Bob Halsall, Manassas’ Deputy Coordinator, and a city resident for more than 25-years, remembers a plane crash that killed the pilot while several thousand on the ground – many of them children – watched.

It happened on May 19, 1998 at the DARE air show, an event that was held annually at the Manassas airport and was part of local law enforcement’s drug enforcement education program.

Students from several local schools were at the airport that day to watch the show, said Halsall.

The plane, a propeller driven Sukhoi SU-29, entered a skidding turn in an attempt to awe the crowd.

When it reached the top of the loop, the airplane reversed direction to come out of the turn but drove into the ground, according to the National Transportation Safety Board.

The pilot was killed instantly.

Witnesses told crash investigators that the plane was “dangerously low” and needed at least 300 more feet to complete the turn, but they didn’t hear any unusual noises coming from the plane’s engines, according to the NTSB.
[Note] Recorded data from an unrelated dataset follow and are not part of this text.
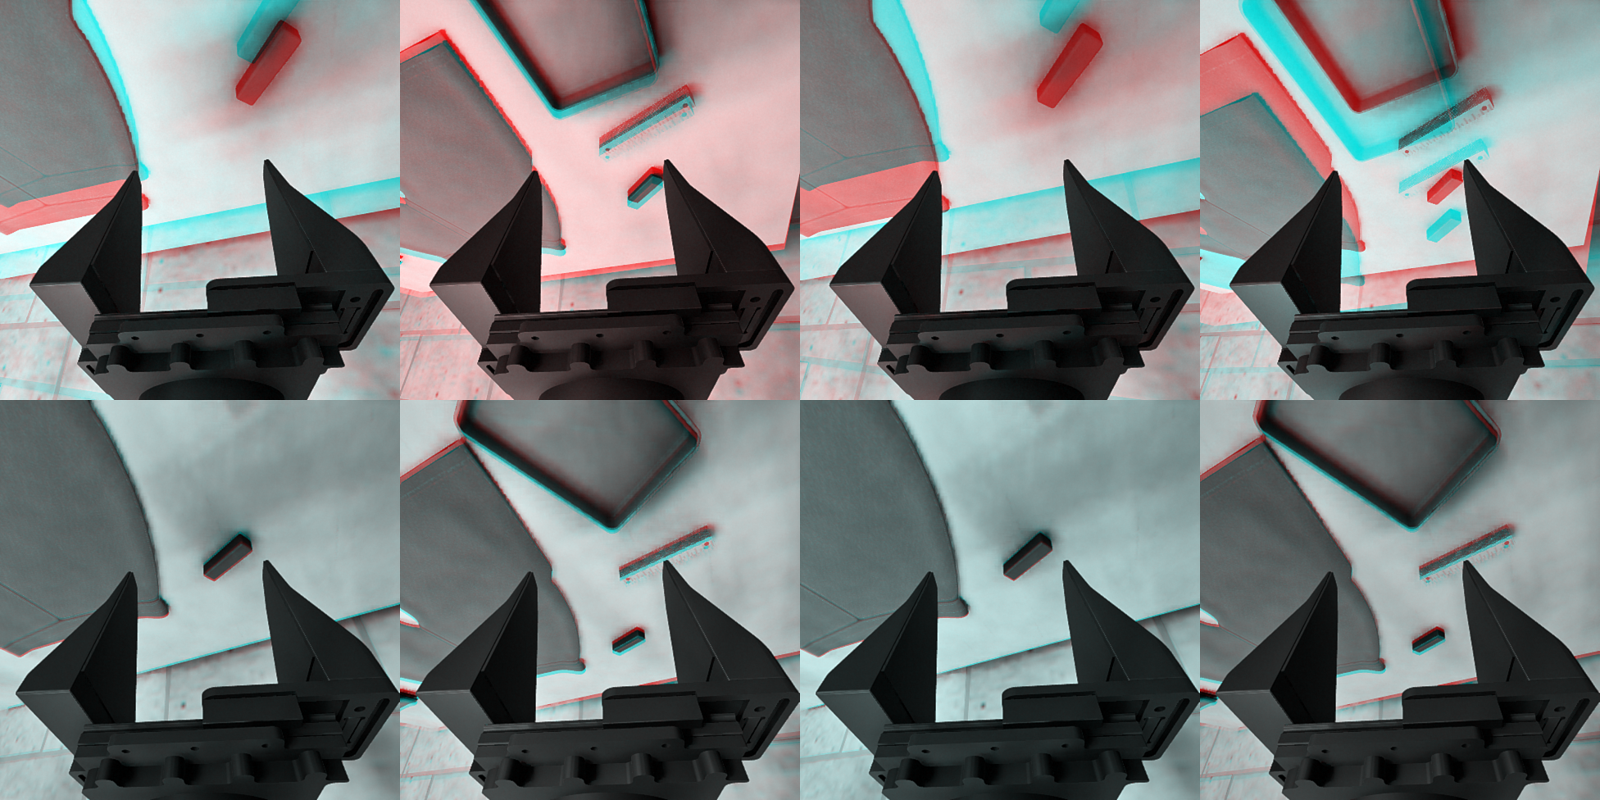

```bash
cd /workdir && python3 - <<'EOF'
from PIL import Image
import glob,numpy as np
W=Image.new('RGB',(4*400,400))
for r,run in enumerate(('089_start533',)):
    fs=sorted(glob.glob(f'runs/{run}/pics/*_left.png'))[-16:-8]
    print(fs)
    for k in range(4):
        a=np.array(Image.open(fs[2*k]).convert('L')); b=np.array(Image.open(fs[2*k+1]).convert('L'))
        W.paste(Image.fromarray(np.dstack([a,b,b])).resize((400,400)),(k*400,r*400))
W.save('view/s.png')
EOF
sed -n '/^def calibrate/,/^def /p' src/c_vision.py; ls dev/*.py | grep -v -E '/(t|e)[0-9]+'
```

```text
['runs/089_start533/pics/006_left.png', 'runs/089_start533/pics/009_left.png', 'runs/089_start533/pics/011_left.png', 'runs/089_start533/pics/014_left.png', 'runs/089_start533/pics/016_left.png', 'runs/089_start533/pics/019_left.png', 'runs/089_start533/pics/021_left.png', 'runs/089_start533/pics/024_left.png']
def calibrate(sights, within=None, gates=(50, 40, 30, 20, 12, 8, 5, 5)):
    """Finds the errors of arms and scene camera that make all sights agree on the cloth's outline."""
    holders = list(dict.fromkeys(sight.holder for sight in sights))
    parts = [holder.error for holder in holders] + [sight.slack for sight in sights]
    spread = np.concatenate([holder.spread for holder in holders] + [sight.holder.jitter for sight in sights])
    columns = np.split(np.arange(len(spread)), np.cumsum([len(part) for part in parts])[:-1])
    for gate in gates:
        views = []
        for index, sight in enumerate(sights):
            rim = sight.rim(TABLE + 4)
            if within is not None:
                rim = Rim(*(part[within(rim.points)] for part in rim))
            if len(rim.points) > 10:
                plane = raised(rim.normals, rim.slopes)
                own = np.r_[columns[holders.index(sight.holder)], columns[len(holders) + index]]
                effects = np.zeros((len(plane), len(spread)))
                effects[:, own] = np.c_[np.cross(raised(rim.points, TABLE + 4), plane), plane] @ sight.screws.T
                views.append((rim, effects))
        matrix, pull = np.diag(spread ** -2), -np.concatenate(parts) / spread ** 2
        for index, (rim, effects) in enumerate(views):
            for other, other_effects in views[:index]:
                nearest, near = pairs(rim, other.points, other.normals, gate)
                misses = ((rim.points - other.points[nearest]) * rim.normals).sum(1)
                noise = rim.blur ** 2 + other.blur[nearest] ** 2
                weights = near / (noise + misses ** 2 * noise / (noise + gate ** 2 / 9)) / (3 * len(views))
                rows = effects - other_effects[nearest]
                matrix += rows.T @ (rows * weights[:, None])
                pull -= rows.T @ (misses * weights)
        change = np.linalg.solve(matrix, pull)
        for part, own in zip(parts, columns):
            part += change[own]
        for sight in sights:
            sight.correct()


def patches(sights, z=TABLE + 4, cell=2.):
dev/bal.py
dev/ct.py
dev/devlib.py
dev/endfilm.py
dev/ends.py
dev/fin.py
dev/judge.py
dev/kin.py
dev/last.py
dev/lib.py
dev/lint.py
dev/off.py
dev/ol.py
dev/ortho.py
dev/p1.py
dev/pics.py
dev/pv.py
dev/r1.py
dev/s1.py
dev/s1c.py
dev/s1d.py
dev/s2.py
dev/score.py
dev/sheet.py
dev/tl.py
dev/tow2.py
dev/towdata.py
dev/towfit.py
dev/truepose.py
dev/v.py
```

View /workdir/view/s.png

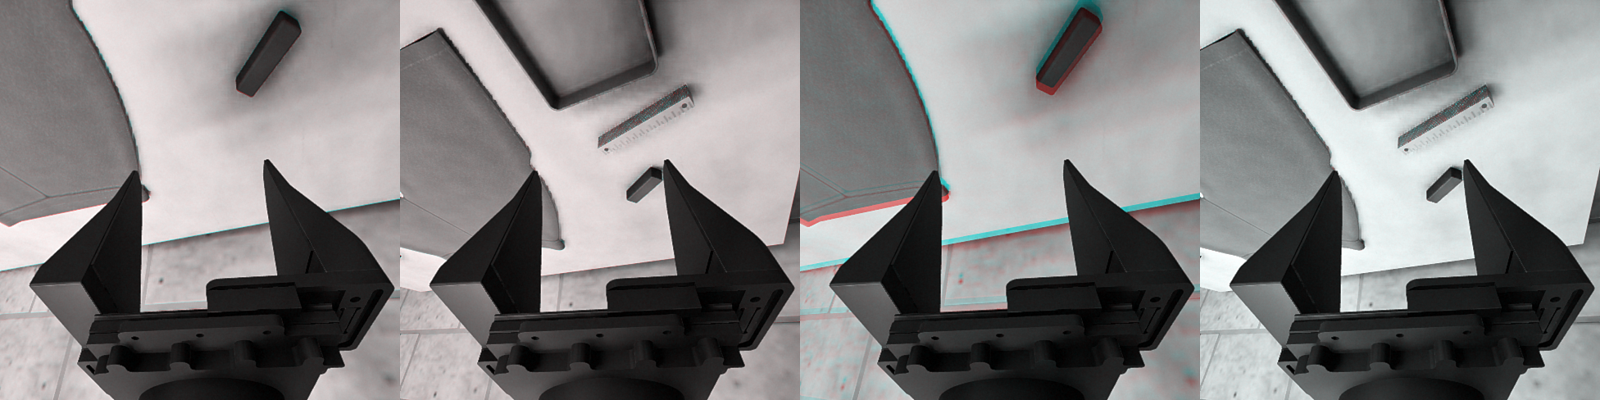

“When it comes to emergency management the airport is something that we have to keep on our radar at all times. It is so close to our rail system that dissects the city itself,” said Halsall.

The airport is home to mid-sized aviation firms such as Dulles Aviation and Colgan Air, operator of the doomed commuter plane that killed 50 people when it crashed outside of Buffalo, NY in Feb.

A Virginia Railway Express station also sits near the airport, and is the first station on the commuter rail system’s Manassas line.

Since 1984 at least 18 people have been killed in air crashes at or near the airport, according to NTSB records.